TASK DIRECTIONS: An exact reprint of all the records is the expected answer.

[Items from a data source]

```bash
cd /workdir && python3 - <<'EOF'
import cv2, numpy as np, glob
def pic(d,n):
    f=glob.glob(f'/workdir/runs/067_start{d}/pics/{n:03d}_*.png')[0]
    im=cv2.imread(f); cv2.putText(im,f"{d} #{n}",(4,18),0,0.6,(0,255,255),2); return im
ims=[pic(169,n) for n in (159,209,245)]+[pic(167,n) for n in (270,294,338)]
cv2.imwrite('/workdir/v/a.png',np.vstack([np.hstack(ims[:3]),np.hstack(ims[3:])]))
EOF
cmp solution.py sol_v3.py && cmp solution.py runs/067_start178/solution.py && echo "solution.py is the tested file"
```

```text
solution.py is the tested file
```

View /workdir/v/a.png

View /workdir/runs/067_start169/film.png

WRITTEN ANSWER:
```bash
cd /workdir && python3 - <<'EOF'
import cv2, numpy as np, glob
def pic(d,n):
    f=glob.glob(f'/workdir/runs/067_start{d}/pics/{n:03d}_*.png')[0]
    im=cv2.imread(f); cv2.putText(im,f"{d} #{n}",(4,18),0,0.6,(0,255,255),2); return im
ims=[pic(169,n) for n in (159,209,245)]+[pic(167,n) for n in (270,294,338)]
cv2.imwrite('/workdir/v/a.png',np.vstack([np.hstack(ims[:3]),np.hstack(ims[3:])]))
EOF
cmp solution.py sol_v3.py && cmp solution.py runs/067_start178/solution.py && echo "solution.py is the tested file"
```

```text
solution.py is the tested file
```

View /workdir/v/a.png

View /workdir/runs/067_start169/film.png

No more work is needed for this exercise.